People who, without being in favour of dictatorial regimes, question the right of Spain and the United Kingdom to extradite the ex-dictator, put forward a series of arguments that, for me, do not stand up to close scrutiny. The most common of these arguments is pragmatic: the international pursuit of Pinochet is endangering the Chilean transition to democracy and might destabilise the present government, aggravate and inflame the political debate, and even provoke a new coup. This doom scenario is not borne out by the facts. Quite the reverse: the reality is that, although it is very virulent, the dispute between those for and against Pinochet being tried outside Chile is being spearheaded by radical minorities, while most of Chilean society follows it at a distance and with increasing indifference. The national debate about the forthcoming elections is much more intense, and in this debate – something that the international media tend to leave out – the Pinochet affair is no longer a central issue, in what seems like a tactical (and very sensible) agreement between the main candidates, Lagos (centre left) and Lavín (centre right).

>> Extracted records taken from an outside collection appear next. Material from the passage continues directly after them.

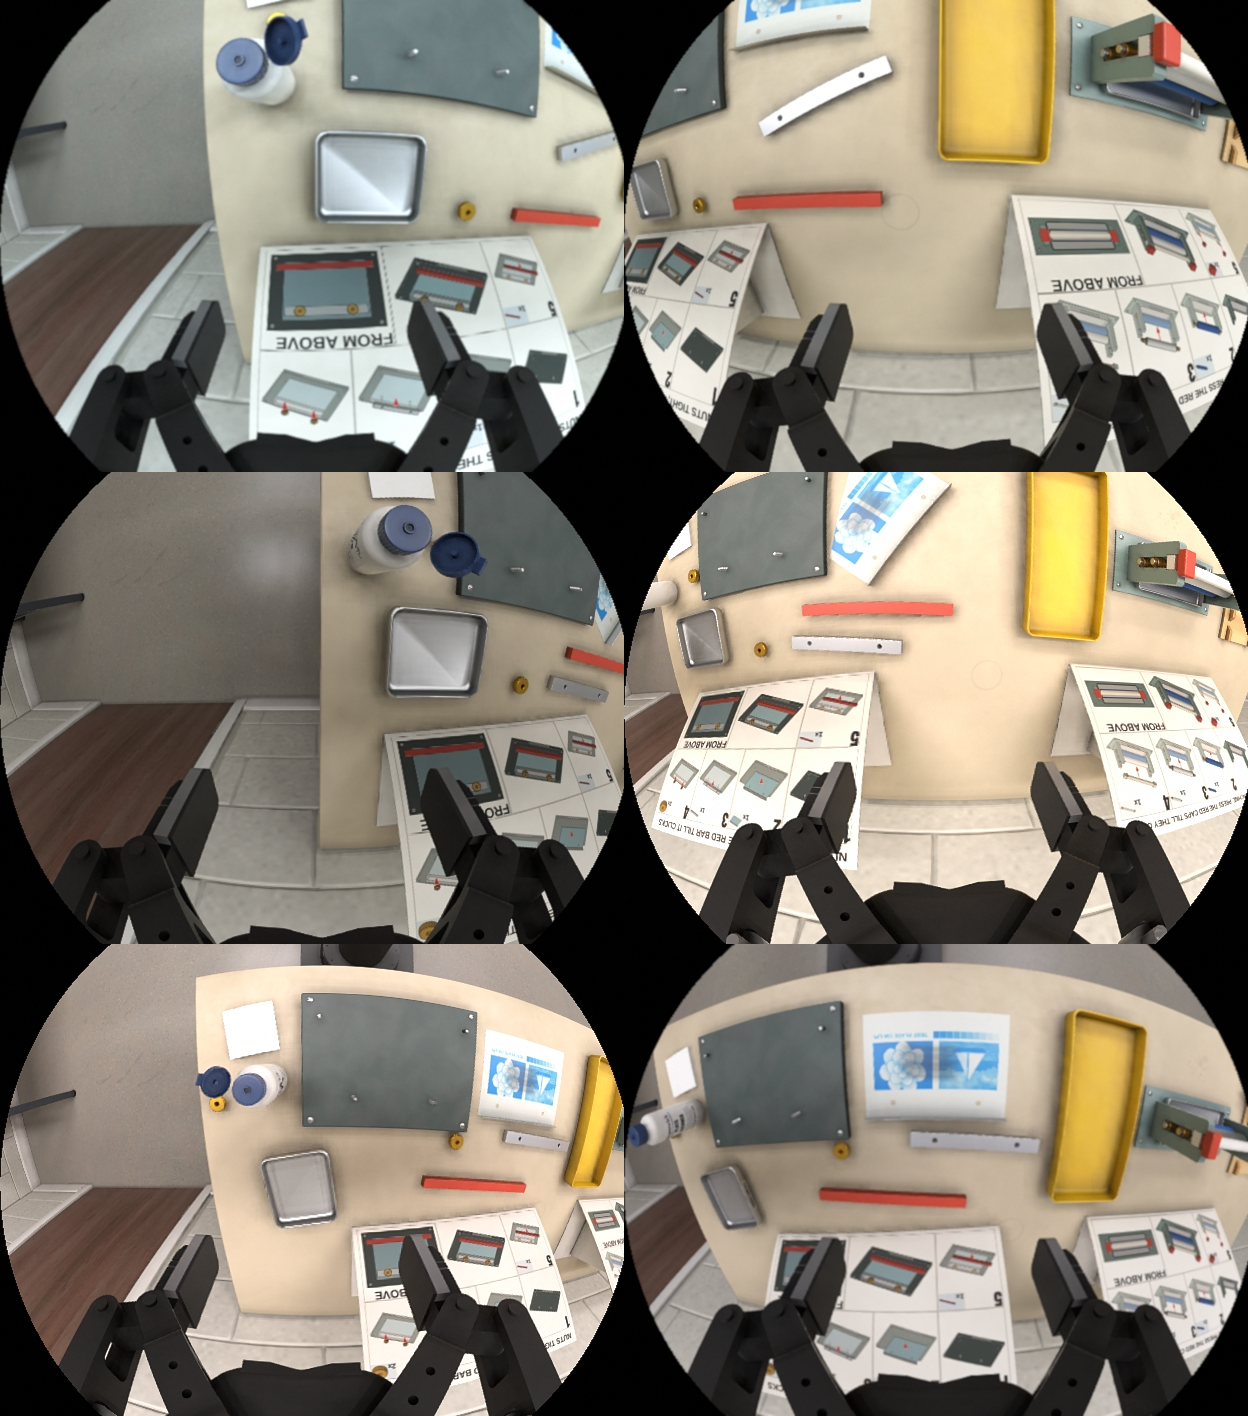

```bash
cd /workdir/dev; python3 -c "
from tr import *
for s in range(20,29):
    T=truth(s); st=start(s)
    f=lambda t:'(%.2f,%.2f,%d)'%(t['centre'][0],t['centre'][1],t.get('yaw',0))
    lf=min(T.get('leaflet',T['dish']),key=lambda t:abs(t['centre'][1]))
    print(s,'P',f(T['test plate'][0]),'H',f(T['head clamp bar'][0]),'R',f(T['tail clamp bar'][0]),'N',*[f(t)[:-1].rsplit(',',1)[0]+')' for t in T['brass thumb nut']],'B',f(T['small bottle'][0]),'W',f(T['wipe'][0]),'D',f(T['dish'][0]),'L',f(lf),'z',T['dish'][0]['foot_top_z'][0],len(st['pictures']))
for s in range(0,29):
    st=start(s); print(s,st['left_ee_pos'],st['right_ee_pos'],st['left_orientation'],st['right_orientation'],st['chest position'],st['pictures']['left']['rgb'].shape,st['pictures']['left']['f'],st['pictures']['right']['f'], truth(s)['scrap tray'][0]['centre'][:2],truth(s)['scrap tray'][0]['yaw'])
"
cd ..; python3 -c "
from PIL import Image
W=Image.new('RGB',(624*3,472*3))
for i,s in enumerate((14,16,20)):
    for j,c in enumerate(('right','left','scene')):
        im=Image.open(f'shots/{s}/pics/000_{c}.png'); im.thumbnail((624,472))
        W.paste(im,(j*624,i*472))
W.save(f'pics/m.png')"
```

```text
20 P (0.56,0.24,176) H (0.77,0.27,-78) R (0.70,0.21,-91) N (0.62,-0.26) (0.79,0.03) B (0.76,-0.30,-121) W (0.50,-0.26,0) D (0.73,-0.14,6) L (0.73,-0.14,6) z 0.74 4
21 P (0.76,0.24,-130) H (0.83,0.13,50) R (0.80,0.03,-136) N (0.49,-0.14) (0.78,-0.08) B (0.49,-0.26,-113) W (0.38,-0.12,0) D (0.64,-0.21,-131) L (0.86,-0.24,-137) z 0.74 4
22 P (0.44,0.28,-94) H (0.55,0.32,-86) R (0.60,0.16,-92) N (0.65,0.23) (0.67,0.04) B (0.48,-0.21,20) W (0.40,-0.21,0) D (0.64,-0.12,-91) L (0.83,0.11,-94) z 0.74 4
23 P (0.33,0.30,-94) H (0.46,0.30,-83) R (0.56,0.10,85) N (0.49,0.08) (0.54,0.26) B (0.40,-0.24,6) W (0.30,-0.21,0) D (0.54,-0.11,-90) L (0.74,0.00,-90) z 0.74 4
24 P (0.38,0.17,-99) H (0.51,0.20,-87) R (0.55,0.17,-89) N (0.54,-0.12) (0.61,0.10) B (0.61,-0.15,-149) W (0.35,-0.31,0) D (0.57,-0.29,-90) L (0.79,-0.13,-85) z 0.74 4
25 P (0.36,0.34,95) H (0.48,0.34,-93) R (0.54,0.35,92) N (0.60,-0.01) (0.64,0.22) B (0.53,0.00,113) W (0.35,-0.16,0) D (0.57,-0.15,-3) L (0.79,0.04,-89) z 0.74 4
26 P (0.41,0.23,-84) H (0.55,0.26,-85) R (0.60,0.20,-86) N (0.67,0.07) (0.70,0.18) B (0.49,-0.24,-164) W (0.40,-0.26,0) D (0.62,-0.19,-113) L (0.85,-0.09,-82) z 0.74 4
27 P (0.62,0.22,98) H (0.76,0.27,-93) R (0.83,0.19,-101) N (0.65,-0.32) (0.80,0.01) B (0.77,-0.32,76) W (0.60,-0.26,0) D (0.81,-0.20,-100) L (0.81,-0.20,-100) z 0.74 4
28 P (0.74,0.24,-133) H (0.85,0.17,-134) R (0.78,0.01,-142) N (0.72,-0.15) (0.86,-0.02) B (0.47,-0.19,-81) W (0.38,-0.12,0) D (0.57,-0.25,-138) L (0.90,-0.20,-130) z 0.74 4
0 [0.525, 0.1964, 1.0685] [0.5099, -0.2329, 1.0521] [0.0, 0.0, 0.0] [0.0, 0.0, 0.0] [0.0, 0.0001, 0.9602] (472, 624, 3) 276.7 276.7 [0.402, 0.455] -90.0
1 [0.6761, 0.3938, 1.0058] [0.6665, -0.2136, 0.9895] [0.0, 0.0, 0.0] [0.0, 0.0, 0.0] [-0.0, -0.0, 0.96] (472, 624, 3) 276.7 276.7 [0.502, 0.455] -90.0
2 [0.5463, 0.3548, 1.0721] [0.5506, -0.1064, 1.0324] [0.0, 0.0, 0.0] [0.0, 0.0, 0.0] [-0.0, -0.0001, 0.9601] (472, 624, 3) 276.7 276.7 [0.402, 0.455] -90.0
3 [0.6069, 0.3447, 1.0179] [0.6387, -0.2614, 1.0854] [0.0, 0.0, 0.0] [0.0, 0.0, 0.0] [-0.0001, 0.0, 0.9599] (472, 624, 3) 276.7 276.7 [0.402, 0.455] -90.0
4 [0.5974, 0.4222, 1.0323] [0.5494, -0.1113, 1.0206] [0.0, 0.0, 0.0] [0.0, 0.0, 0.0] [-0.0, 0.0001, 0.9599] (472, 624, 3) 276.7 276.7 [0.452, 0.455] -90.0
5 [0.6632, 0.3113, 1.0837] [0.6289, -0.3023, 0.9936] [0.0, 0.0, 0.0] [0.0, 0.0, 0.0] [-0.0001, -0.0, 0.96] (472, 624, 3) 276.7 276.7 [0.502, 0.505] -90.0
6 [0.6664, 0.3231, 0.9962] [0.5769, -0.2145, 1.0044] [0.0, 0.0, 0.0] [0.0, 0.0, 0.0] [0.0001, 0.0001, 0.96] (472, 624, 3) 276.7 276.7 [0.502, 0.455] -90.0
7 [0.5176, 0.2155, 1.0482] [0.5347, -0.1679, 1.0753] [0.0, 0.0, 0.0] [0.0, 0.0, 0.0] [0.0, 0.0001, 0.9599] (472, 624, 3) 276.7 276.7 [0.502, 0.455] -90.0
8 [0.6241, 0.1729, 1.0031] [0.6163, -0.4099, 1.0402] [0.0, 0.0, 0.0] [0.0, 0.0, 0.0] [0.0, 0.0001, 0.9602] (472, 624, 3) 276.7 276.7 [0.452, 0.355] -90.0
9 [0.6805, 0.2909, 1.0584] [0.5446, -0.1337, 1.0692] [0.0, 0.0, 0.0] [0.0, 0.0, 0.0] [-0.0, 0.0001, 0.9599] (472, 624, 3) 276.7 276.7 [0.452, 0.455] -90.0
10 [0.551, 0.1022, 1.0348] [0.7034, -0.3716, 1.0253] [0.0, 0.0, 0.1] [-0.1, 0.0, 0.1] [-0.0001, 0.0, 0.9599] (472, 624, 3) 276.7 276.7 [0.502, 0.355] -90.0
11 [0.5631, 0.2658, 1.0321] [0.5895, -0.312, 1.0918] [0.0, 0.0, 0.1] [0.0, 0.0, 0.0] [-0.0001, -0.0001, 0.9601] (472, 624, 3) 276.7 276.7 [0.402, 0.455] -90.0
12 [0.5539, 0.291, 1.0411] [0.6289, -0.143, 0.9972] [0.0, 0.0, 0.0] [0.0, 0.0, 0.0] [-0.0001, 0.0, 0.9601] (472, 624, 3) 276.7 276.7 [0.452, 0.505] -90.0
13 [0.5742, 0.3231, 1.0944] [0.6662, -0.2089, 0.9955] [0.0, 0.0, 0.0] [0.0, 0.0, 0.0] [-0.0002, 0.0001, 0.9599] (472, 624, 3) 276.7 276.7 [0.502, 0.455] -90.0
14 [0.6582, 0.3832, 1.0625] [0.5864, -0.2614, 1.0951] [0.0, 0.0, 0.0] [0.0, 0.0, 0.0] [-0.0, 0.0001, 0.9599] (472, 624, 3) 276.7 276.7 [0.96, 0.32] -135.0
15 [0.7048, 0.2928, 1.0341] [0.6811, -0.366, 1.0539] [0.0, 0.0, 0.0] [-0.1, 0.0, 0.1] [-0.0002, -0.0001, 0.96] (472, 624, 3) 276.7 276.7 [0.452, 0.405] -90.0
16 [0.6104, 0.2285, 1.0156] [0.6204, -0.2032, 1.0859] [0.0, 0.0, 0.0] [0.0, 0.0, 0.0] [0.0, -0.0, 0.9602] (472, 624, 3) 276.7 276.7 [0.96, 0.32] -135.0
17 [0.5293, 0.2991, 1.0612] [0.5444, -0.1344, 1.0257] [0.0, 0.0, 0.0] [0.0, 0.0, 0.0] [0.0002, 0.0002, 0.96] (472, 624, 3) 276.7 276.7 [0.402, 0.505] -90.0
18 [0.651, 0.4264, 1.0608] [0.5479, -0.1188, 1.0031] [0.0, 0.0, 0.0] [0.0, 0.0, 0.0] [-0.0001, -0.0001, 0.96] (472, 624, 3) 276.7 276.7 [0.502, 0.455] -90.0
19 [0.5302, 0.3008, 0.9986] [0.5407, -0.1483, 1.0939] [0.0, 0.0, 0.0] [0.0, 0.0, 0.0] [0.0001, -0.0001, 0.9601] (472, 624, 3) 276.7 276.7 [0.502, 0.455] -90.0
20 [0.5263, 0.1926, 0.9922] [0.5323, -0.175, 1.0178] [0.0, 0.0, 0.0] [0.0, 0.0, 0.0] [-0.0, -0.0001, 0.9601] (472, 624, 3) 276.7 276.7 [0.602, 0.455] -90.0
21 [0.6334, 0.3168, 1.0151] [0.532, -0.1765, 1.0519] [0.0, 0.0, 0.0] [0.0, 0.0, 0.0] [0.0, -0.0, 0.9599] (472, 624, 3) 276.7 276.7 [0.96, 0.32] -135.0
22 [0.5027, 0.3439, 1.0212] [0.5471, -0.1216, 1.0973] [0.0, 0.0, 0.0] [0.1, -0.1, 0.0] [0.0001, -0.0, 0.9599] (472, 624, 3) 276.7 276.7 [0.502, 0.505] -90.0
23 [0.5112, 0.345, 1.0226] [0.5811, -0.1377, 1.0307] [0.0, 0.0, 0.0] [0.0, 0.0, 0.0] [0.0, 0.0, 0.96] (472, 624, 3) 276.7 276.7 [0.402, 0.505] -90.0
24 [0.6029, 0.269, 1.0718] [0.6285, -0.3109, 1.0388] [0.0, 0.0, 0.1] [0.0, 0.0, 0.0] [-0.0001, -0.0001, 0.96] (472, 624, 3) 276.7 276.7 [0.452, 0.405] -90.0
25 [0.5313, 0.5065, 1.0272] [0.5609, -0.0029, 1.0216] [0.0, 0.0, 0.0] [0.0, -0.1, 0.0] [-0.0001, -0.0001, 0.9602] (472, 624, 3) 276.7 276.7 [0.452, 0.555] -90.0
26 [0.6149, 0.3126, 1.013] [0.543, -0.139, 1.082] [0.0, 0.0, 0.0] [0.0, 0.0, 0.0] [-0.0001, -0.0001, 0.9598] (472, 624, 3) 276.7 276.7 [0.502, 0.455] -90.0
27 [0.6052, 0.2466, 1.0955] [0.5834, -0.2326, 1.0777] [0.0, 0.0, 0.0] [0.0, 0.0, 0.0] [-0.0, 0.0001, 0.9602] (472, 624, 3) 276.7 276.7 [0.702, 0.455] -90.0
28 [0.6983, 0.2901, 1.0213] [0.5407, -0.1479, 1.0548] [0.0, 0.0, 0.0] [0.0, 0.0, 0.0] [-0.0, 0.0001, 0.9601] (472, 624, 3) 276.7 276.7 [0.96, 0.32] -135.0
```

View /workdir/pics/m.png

There is no serious argument to support the gloomy prediction that the Pinochet affair will destroy Chilean democracy. The opposite is true, as the New York Times has recently shown in a report on the state of justice in the country. The prosecution of Pinochet in Spain has seen a revival of legal initiatives in Chile against the crimes and abuses committed during the dictatorship, and in the last twelve months twenty-six officers accused of these crimes have been imprisoned after court cases. This is a very clear demonstration that Chilean judges have a greater willingness and freedom to act on this issue now that the obstacle to the normal development of justice – the presence of the ex-dictator,
who, as a senator elected for life to one of the ruling bodies of the Chilean state, cannot be impeached – has been removed. Instead of weakening democracy, international action against Pinochet is helping to complete and accelerate the democratisation process that is already firmly rooted in Chile.
Another objection to the prosecution of Pinochet by Judge Baltazar Garzón is based on nationalism: the violation of national sovereignty implied in judging the ex-dictator outside his own country. This is an extraordinarily anachronistic argument which ignores the current historical moment of globalisation, the systematic erosion of borders and of the nineteenth-century concept of the nation state. The economy has led the great modern onslaught against this narrow and exclusive view of sovereignty, which is incompatible with the interdependence that the development of science, technology, information, commerce and culture has established between all the societies of the world at the end of the twentieth century. Why should justice be excluded from this general process of internationalisation of contemporary life? In fact, it is not excluded. No one objects if common criminals, drug-runners or smugglers are prosecuted and sentenced outside their ‘countries’; quite the reverse – it is normal for governments to seek the joint action of other countries against their criminals (for example, with regard to terrorism). Why should crimes and abuses against human rights be a separate case? Are these crimes less serious from an ethical or legal point of view?